Economists also think the Czech Republic’s independence of the eurozone may be a bonus in retaining foreign investor confidence. Amid war in Ukraine, some have raised concerns that international companies might shy away from investments in Central and Eastern Europe in the future.

“The most important factor for investor confidence is domestic monetary, fiscal, and regulatory policy, as well as the stability and transparency of the political and legal environment,” said Skořepa. “The Czech Republic could gain points as an investment-friendly economy by resisting calls for price caps and other popular but market-distorting measures.”

Even with the Czech Republic’s ability to dictate its own economic policy, though, some element of risk is unavoidable given the regional turmoil.

“If there is a prolonged war, or if Russian forces enter other countries, there could be a risk of decreasing international investment into the Czech Republic. Still, at the moment I do not see this as a major concern,” said Kovanda.

Does Czechia's economic independence help?

The Czech National Bank has taken some controversial steps in fighting inflation, rapidly increasing base interest rates from less than 1 percent in September 2021 to 5.75 percent today, the highest level seen since the 1990s.

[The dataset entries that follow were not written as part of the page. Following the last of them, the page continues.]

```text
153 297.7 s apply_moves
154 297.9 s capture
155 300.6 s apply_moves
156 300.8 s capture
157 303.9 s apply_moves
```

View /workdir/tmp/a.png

Is the ČNB’s ability to set independent monetary policy a help or a hindrance in the current circumstances? This depends on the wisdom of the measures adopted by the central bank, and both Kovanda and Skořepa think the ČNB’s actions have demonstrated the positives of having an independent currency.

“It’s a big bonus for us to have an independent monetary policy,” said Kovanda. “Just look at the Baltic states and Germany. I’m sure these countries would be happier if the eurozone had higher interest rates, but it’s not possible because southern EU states might not survive the imposition of higher rates. Without our independent control and the introduction of higher interest rates, Czech inflation could have been another 10 percent higher by now.”

Is a recession coming?

Even with the ability to set its own monetary policy, could the Czech Republic be heading for a recession?

A recession is a period of extended economic decline, usually declared when gross domestic product (GDP) decreases, unemployment rises, and retail sales fall together with other measures of income.

“There’s a 60 percent chance of recession right now,” said Kovanda. “We’re very vulnerable compared to other countries regarding the Ukraine war due to our geographical proximity to that country. There’s no certainty; but there is a likelihood that a recession will happen.”

Together with the rest of Europe, tough times lie ahead for the Czech economy. The future is still uncertain, but one thing’s clear: the Czech Republic’s ability to control its own destiny, thanks to the continued use of the Czech crown, has been a major bonus in recent months.